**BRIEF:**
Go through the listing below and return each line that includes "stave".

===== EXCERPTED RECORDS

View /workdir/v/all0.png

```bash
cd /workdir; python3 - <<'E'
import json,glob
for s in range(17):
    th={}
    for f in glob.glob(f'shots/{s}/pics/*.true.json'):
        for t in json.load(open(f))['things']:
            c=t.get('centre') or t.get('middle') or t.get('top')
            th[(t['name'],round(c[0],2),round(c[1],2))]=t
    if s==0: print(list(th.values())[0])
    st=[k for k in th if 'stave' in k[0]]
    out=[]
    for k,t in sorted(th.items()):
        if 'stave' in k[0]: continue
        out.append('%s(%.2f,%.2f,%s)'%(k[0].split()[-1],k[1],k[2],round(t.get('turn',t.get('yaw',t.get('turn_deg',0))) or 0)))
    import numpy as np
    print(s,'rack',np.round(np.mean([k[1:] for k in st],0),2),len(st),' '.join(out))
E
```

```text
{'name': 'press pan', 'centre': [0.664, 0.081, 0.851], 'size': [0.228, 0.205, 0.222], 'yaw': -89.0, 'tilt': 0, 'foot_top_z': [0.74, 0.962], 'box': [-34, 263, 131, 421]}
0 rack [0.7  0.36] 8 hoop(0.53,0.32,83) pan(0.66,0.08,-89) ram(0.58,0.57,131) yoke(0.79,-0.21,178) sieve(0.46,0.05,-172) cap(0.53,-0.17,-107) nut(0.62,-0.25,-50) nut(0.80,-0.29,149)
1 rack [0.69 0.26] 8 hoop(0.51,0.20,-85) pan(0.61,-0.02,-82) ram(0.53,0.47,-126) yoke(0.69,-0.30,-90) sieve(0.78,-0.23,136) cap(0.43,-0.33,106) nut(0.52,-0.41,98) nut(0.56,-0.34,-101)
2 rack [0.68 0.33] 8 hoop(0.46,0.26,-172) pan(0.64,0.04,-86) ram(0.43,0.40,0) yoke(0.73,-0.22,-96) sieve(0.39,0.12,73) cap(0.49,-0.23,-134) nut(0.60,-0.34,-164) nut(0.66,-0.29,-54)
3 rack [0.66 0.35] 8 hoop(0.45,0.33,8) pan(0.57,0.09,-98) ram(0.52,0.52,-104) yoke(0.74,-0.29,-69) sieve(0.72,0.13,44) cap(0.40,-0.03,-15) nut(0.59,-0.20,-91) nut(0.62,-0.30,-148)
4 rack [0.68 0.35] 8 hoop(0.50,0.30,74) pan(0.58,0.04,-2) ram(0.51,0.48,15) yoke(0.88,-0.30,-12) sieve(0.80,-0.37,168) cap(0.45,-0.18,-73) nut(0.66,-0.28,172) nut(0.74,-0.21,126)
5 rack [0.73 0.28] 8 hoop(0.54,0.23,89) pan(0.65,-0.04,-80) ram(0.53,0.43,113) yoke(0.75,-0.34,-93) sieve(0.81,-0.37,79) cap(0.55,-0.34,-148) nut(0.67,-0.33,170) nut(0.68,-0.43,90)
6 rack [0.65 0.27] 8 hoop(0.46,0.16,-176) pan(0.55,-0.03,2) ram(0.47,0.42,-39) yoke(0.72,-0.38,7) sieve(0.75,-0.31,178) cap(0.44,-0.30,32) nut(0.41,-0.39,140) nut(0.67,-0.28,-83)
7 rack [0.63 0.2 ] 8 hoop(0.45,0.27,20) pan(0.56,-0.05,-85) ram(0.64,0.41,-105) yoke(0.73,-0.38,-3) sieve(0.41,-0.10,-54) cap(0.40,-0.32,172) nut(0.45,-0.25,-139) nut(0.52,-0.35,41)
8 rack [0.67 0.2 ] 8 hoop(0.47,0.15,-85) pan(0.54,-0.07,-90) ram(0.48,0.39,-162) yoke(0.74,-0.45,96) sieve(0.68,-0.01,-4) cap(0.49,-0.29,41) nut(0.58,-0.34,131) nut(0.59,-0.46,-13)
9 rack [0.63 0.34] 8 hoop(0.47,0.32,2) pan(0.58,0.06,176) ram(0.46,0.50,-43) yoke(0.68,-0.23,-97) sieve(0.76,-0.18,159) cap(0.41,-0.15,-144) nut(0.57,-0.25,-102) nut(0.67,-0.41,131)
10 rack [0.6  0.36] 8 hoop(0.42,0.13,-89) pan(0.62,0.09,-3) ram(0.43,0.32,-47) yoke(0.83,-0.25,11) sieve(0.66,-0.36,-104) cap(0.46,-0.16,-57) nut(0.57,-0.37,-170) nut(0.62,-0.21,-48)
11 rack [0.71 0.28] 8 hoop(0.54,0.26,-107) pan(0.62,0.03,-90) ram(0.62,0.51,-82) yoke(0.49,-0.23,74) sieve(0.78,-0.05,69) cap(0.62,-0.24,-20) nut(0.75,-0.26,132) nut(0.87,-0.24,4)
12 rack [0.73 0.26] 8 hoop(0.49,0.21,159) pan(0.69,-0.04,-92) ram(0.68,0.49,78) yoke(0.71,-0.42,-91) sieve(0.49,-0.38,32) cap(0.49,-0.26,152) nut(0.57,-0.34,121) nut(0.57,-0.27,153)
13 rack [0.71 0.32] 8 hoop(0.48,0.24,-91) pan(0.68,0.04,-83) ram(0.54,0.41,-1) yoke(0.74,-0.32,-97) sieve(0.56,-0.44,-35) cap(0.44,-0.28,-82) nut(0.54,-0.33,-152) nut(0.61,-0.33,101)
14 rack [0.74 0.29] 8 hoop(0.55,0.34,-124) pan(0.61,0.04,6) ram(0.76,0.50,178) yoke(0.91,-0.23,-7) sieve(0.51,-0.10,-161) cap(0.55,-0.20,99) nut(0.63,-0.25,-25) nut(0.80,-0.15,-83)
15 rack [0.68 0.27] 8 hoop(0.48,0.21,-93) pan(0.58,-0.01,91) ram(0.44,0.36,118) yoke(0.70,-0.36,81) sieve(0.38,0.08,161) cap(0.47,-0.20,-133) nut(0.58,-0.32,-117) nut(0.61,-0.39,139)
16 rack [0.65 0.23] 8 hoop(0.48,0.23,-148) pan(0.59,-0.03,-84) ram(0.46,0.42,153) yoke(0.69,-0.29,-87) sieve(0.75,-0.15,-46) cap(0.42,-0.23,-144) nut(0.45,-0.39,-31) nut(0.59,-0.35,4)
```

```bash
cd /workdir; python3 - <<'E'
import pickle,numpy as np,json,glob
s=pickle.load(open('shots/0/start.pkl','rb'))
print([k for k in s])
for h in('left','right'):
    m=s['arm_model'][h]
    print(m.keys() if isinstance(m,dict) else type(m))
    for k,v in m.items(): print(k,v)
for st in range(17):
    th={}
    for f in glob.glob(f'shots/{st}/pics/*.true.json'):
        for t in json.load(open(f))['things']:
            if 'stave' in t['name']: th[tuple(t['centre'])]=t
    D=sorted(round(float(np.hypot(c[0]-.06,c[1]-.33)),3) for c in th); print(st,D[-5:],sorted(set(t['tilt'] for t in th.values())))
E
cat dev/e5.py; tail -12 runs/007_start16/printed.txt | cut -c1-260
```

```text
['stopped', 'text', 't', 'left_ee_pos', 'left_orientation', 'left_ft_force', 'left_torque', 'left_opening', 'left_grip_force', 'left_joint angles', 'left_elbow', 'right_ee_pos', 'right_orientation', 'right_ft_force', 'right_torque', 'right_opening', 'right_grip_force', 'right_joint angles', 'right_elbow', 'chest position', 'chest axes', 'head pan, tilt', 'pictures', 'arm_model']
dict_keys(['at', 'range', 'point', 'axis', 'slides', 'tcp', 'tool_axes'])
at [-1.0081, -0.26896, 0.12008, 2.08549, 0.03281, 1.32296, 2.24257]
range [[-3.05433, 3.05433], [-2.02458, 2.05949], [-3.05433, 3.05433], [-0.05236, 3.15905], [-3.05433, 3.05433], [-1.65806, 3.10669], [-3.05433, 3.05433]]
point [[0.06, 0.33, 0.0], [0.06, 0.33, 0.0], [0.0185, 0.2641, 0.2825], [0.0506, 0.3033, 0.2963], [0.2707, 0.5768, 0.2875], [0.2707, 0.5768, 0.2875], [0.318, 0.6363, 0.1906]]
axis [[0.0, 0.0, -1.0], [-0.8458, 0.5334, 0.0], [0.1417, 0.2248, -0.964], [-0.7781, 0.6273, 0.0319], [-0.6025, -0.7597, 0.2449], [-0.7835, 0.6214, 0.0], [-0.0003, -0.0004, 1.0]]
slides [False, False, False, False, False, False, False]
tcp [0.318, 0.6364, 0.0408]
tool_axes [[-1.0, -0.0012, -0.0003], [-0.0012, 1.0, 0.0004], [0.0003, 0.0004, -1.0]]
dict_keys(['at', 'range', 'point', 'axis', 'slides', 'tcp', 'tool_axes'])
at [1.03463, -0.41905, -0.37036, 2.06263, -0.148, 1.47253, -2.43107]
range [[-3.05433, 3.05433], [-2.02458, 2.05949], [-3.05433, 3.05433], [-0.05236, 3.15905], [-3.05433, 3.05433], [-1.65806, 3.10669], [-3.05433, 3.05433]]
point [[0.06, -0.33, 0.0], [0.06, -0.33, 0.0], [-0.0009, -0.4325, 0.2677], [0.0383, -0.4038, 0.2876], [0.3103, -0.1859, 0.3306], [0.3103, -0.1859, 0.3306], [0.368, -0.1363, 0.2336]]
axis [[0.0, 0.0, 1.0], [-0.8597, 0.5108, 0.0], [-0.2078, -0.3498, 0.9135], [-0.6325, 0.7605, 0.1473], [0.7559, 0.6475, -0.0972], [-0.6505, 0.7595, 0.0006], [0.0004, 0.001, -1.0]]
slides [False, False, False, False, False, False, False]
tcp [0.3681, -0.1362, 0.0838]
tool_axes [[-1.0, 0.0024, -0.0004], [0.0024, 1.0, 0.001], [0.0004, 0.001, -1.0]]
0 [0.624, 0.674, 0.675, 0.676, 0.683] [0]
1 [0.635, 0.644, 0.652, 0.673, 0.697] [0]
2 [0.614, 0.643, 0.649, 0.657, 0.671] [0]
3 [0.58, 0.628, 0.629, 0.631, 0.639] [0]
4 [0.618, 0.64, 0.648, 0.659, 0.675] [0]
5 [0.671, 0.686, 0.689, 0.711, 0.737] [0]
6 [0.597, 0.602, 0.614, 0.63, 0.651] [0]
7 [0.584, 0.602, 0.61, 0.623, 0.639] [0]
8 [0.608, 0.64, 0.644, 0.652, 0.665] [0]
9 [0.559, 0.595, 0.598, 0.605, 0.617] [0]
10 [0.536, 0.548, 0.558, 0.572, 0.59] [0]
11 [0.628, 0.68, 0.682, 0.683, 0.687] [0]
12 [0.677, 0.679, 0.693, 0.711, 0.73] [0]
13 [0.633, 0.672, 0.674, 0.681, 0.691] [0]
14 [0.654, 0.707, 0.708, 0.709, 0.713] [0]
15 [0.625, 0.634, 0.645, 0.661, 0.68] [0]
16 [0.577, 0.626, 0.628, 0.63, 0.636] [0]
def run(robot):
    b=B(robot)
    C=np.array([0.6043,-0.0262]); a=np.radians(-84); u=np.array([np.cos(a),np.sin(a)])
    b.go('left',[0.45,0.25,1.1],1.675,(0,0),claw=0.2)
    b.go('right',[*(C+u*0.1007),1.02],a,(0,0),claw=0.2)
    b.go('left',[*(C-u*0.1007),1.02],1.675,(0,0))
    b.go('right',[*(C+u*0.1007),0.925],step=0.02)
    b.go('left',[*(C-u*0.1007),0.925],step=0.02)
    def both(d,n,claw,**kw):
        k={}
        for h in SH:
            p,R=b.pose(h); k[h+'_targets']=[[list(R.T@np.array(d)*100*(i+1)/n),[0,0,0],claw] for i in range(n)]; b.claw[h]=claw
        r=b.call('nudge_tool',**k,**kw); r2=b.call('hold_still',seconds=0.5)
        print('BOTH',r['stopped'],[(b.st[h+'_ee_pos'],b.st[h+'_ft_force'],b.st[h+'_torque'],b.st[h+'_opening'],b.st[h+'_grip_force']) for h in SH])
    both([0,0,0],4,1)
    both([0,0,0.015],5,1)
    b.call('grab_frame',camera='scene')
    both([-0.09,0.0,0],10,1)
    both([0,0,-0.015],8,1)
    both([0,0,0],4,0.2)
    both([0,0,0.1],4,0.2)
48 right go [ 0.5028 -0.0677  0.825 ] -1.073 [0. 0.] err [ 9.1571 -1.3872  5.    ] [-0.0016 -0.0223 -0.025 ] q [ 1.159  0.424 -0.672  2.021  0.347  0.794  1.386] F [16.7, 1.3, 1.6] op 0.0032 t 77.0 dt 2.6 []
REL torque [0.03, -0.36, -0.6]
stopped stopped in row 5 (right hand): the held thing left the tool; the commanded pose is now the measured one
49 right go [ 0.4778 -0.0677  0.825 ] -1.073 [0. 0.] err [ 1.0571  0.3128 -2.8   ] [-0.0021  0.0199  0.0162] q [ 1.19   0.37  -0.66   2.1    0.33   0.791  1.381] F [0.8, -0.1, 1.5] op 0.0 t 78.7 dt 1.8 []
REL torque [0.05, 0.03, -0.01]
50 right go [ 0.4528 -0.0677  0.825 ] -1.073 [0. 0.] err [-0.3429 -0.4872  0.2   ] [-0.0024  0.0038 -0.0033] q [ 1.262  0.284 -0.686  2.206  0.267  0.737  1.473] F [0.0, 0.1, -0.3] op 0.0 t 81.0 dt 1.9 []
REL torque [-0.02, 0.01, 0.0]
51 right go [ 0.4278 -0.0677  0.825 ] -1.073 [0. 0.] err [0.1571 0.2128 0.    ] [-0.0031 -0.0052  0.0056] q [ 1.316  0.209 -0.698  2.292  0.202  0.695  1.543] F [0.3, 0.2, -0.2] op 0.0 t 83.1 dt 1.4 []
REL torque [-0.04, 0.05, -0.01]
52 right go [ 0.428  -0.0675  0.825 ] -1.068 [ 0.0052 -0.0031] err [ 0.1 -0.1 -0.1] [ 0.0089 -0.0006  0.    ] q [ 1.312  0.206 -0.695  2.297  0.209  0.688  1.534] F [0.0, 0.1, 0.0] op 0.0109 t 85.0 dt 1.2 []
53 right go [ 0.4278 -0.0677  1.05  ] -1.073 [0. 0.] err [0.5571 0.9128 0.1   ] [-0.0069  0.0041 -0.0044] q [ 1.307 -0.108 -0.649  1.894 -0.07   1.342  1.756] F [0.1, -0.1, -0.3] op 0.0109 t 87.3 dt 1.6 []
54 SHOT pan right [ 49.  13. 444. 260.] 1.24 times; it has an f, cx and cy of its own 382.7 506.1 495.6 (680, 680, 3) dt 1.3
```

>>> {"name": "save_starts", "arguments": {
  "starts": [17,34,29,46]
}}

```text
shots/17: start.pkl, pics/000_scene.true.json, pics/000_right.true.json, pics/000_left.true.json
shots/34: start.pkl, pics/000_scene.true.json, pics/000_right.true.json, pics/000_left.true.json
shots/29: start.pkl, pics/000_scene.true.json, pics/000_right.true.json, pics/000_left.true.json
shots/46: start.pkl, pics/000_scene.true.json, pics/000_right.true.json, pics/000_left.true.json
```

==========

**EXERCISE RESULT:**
    st=[k for k in th if 'stave' in k[0]]
        if 'stave' in k[0]: continue
            if 'stave' in t['name']: th[tuple(t['centre'])]=t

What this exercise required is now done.